Maternal mortality will rise sharply in the US in 2021

Maternal mortality will rise sharply in the US in 2021

According to data released Thursday, the US maternal death rate skyrocketed in 2021, the second year of the COVID-19 pandemic, showing black women are more than twice as likely to die as white women.

Maternal mortality is defined by the World Health Organization as death occurring during or within 42 days of pregnancy from any cause related to or aggravated by that pregnancy or its treatment.

A total of 1,205 women died in the United States in 2021, compared to 861 in 2020 and 754 in 2019, according to a report by the National Center for Health Statistics (NCHS).

The maternal mortality rate was therefore 32.9 deaths per 100,000 births in 2021, compared to 23.8 per 100,000 births in 2020 and 20.1 in 2019.

The last time the US maternal mortality rate was this high was officially in the mid-1960s — although new methodology has been used since 2018.

This is also the worst rate among developed countries.

In fact, thanks to medical advances, maternal mortality generally declined around the world in the 20th century. But since the 2000s, unlike most other comparable countries, the United States has been back on the wrong track.

And the data also show strong inequalities.

In 2021, the maternal mortality rate for black women was 69.9 per 100,000 births, more than double that for white women, which was 26.6 per 100,000 births.

The NCHS offered no explanation for this sharp increase in the maternal death rate in 2021, or for the disparities between black and white women.

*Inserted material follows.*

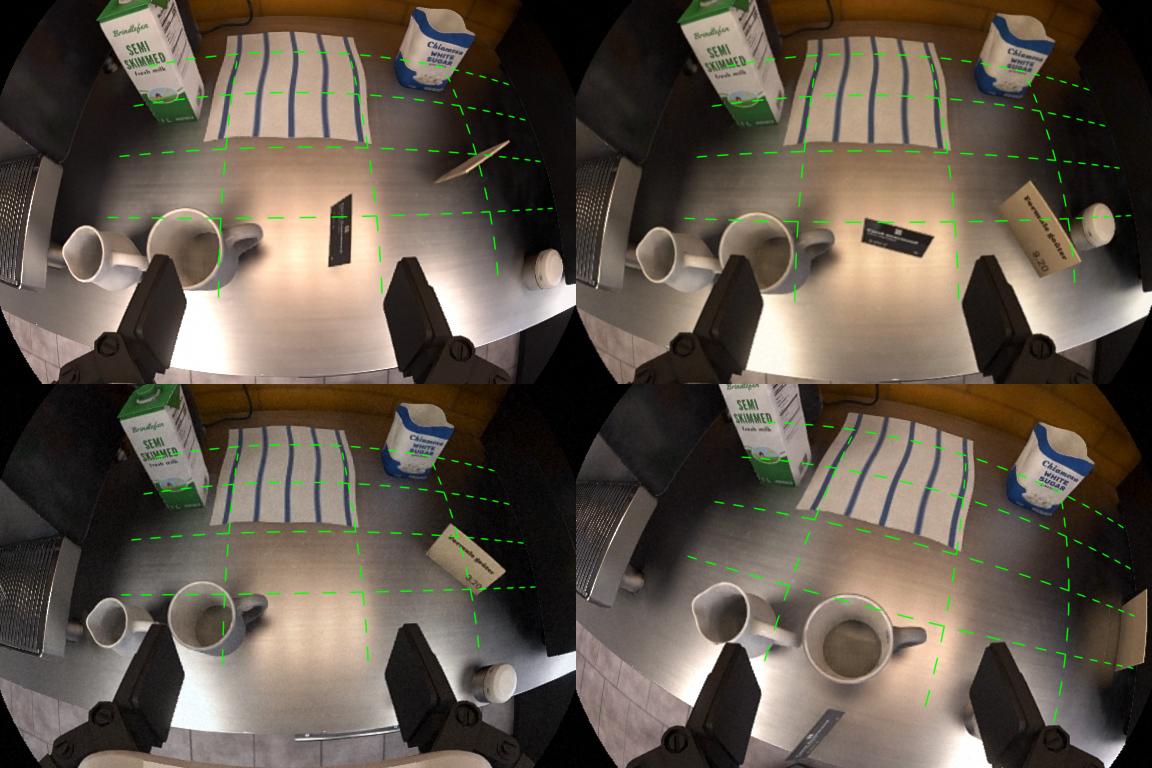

But medical experts say the pandemic is a big factor, as are socioeconomic conditions and the lack of access to antenatal and postnatal care for many black women.

“The COVID-19 pandemic has had a dramatic and tragic impact on maternal death rates, but we cannot hide the fact that there has been – and is still being – a maternal mortality crisis,” said Iffath Abbasi Hoskins, president of the American College of Obstetricians and Gynecologists.

“Pregnant and postpartum Black people continue to be responsible for a disproportionate number of maternal deaths at alarmingly increasing rates,” he added in a statement. “This trend must be stopped.”